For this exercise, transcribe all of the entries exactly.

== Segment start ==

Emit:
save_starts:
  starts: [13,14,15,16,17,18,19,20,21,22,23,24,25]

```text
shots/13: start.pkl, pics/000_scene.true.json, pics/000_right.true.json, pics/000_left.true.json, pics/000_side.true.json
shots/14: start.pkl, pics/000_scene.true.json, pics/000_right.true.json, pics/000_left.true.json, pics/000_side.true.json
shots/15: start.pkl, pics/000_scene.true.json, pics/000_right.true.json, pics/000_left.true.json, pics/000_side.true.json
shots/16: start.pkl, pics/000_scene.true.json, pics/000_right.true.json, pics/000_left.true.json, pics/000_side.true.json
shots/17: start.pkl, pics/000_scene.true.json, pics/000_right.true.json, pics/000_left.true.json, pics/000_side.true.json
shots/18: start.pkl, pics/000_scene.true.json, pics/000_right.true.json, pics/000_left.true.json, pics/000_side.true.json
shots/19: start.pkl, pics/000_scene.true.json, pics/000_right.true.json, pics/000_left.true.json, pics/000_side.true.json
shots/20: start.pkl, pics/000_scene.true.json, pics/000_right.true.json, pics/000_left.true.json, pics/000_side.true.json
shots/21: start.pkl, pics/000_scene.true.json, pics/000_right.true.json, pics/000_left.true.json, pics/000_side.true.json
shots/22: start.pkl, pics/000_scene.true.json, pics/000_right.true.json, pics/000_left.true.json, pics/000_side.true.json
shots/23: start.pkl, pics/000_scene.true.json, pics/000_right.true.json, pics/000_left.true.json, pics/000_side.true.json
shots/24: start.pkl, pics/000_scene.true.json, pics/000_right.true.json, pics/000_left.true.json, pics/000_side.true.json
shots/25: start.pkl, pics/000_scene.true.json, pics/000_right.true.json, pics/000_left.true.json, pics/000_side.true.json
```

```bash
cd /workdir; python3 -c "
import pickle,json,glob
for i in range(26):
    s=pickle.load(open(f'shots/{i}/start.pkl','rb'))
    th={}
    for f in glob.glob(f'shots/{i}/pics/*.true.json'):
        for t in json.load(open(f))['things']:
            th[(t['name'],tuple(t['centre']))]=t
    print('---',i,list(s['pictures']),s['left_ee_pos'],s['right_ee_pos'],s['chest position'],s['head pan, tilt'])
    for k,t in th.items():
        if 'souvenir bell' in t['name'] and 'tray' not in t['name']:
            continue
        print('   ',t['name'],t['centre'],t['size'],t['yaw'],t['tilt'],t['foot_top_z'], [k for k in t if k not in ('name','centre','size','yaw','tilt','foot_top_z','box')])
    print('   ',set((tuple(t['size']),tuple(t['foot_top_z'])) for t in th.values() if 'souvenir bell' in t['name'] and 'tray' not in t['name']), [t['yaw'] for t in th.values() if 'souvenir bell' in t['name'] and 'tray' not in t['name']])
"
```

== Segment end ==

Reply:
Emit:
save_starts:
  starts: [13,14,15,16,17,18,19,20,21,22,23,24,25]

```text
shots/13: start.pkl, pics/000_scene.true.json, pics/000_right.true.json, pics/000_left.true.json, pics/000_side.true.json
shots/14: start.pkl, pics/000_scene.true.json, pics/000_right.true.json, pics/000_left.true.json, pics/000_side.true.json
shots/15: start.pkl, pics/000_scene.true.json, pics/000_right.true.json, pics/000_left.true.json, pics/000_side.true.json
shots/16: start.pkl, pics/000_scene.true.json, pics/000_right.true.json, pics/000_left.true.json, pics/000_side.true.json
shots/17: start.pkl, pics/000_scene.true.json, pics/000_right.true.json, pics/000_left.true.json, pics/000_side.true.json
shots/18: start.pkl, pics/000_scene.true.json, pics/000_right.true.json, pics/000_left.true.json, pics/000_side.true.json
shots/19: start.pkl, pics/000_scene.true.json, pics/000_right.true.json, pics/000_left.true.json, pics/000_side.true.json
shots/20: start.pkl, pics/000_scene.true.json, pics/000_right.true.json, pics/000_left.true.json, pics/000_side.true.json
shots/21: start.pkl, pics/000_scene.true.json, pics/000_right.true.json, pics/000_left.true.json, pics/000_side.true.json
shots/22: start.pkl, pics/000_scene.true.json, pics/000_right.true.json, pics/000_left.true.json, pics/000_side.true.json
shots/23: start.pkl, pics/000_scene.true.json, pics/000_right.true.json, pics/000_left.true.json, pics/000_side.true.json
shots/24: start.pkl, pics/000_scene.true.json, pics/000_right.true.json, pics/000_left.true.json, pics/000_side.true.json
shots/25: start.pkl, pics/000_scene.true.json, pics/000_right.true.json, pics/000_left.true.json, pics/000_side.true.json
```

```bash
cd /workdir; python3 -c "
import pickle,json,glob
for i in range(26):
    s=pickle.load(open(f'shots/{i}/start.pkl','rb'))
    th={}
    for f in glob.glob(f'shots/{i}/pics/*.true.json'):
        for t in json.load(open(f))['things']:
            th[(t['name'],tuple(t['centre']))]=t
    print('---',i,list(s['pictures']),s['left_ee_pos'],s['right_ee_pos'],s['chest position'],s['head pan, tilt'])
    for k,t in th.items():
        if 'souvenir bell' in t['name'] and 'tray' not in t['name']:
            continue
        print('   ',t['name'],t['centre'],t['size'],t['yaw'],t['tilt'],t['foot_top_z'], [k for k in t if k not in ('name','centre','size','yaw','tilt','foot_top_z','box')])
    print('   ',set((tuple(t['size']),tuple(t['foot_top_z'])) for t in th.values() if 'souvenir bell' in t['name'] and 'tray' not in t['name']), [t['yaw'] for t in th.values() if 'souvenir bell' in t['name'] and 'tray' not in t['name']])
"
```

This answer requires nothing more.